En la fila de atrás, parados están, desde la izquierda Rafael Santana (Lilí), Ramón Martínez (Pepeguén), Jovellanos Tejada, Archivaldo Taveras, Rafael Villalona (El Cojío), Mauricio Fernández (Asiático), Filiberto Peña, Carlitos Vargas (Gualete), Pedro Santana, Marrañao (recoge bolas) y Carlos Juan Fermín, QEPD.
Por Rolando (Cuchara) Espinal
Era por allá por las décadas de los 60, 70, cuando el amor por el deporte le brotaba por los poros y le circulaba por las venas a los que practicaban algunas de las diferentes disciplinas deportivas existentes. Era un entusiasmo verdaderamente romántico en el que a veces era casi imposible reconciliar el sueño, solo con saber que al día siguiente había un compromiso de intercambio, en béisbol en este caso, en el cual debíamos competir con algún otro equipo representativo de alguna de las provincias de la línea noroeste, y había que participar con altruismo, pero había que ganar, porque como se decía en esa época y se dice todavía, el que gana es el que goza.
Para cada jugador era una responsabilidad cumplir con lo que el dirigente y los fanáticos esperaban de él. Por esa causa, cuando se cometía algún error en el terreno, o no se bateaba en el momento oportuno, eso significaba una gran vergüenza interna para el jugador envuelto en ese triste episodio. Cuando ocurría lo contrario, o sea, que el jugador hacía una buena jugada o conectaba el batazo oportuno, la alegría era inconmensurable.

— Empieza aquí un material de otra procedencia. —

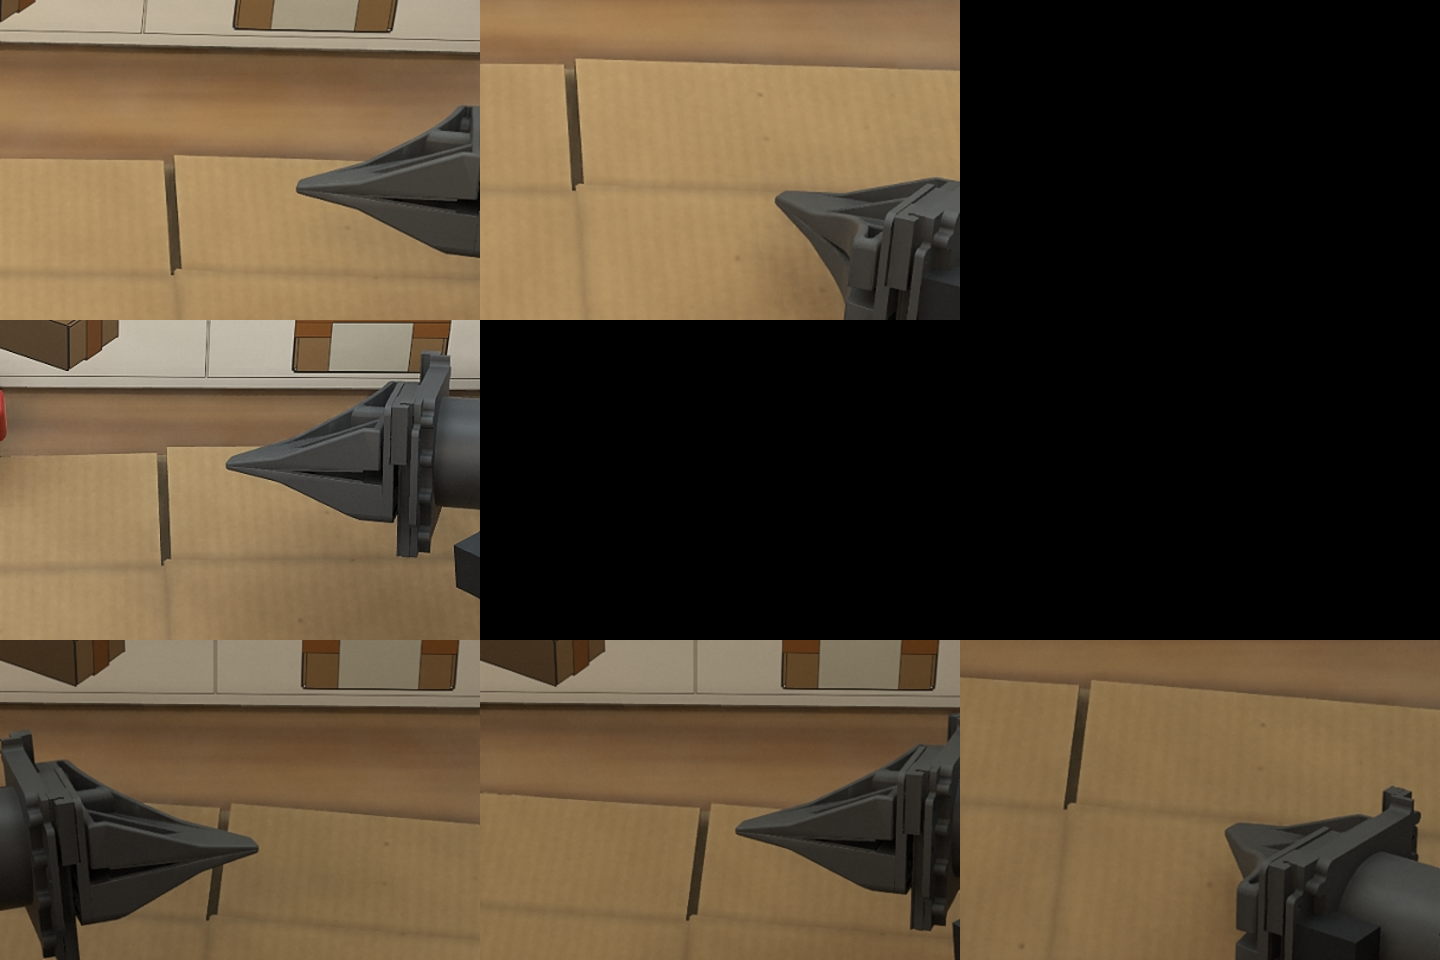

Anteriormente decía que había una gran responsabilidad para el jugador, porque los fanáticos daban un apoyo total a esos intercambios. Era tal ese apoyo, que con el sol casi quemando la piel, a las 12 del medio día, y parados por 3 horas detrás de la caja de bateo, la cual estaba protegida como a 5 metros hacia atrás, por una verja construida con alambres de púas, de ahí no se movía nadie hasta que no terminara ese partido, que a veces duraba hasta la 1 de la tarde. En vista de que había juego matutino y vespertino, algunos fanáticos se quedaban de corrido, para esperar el juego de la tarde.
Entre los fanáticos, siempre había personas de buena posición económica que obsequiaban regalos a los jugadores más sobresalientes de los partidos. Esos regalos consistían en dinero en efectivo, camisas, invitaciones a sus casas, etc., etc.
Por mi parte recuerdo que un día llegué feliz a mi casa con tres camisas en su estuche y 400.00 pesos en efectivo (eso era mucho dinero).
Entre tantos, uno de esos momentos románticos y emocionantes, fue aquella ocasión en que el equipo de Mao después de ganarle a todo el mundo en la línea noroeste, nos enfrentamos al equipo de Santiago, que a su vez había ganado en su circuito, y bebíamos jugar la serie final en el Estadio Cibao. Por una jugada del destino, ese juego lo perdimos en el noveno episodio por el error de un jugador que estaba reforzando nuestro equipo. Si hubiéramos ganado ese partido, entonces tendríamos que subir a jugar con el equipo de la capital para discutir el campeonato nacional.
Quiero decirles que cuando perdimos ese juego en Santiago, y salimos del terreno, al entrar al dogaut, era un silencio sepulcral que terminó en lágrimas y llantos desconsoladores de todos los jugadores del equipo.
Así era el béisbol romántico de esa época.
Dedico esta remembranza al buen amigo Ley Simé porque él es testigo de lo que narro en estas líneas, ya que siendo el anotador oficial él andaba para todas partes con ese equipo . También al buen amigo Manito Santana por el gran esfuerzo que hizo en los años 80 para mantener vivo el béisbol de la época.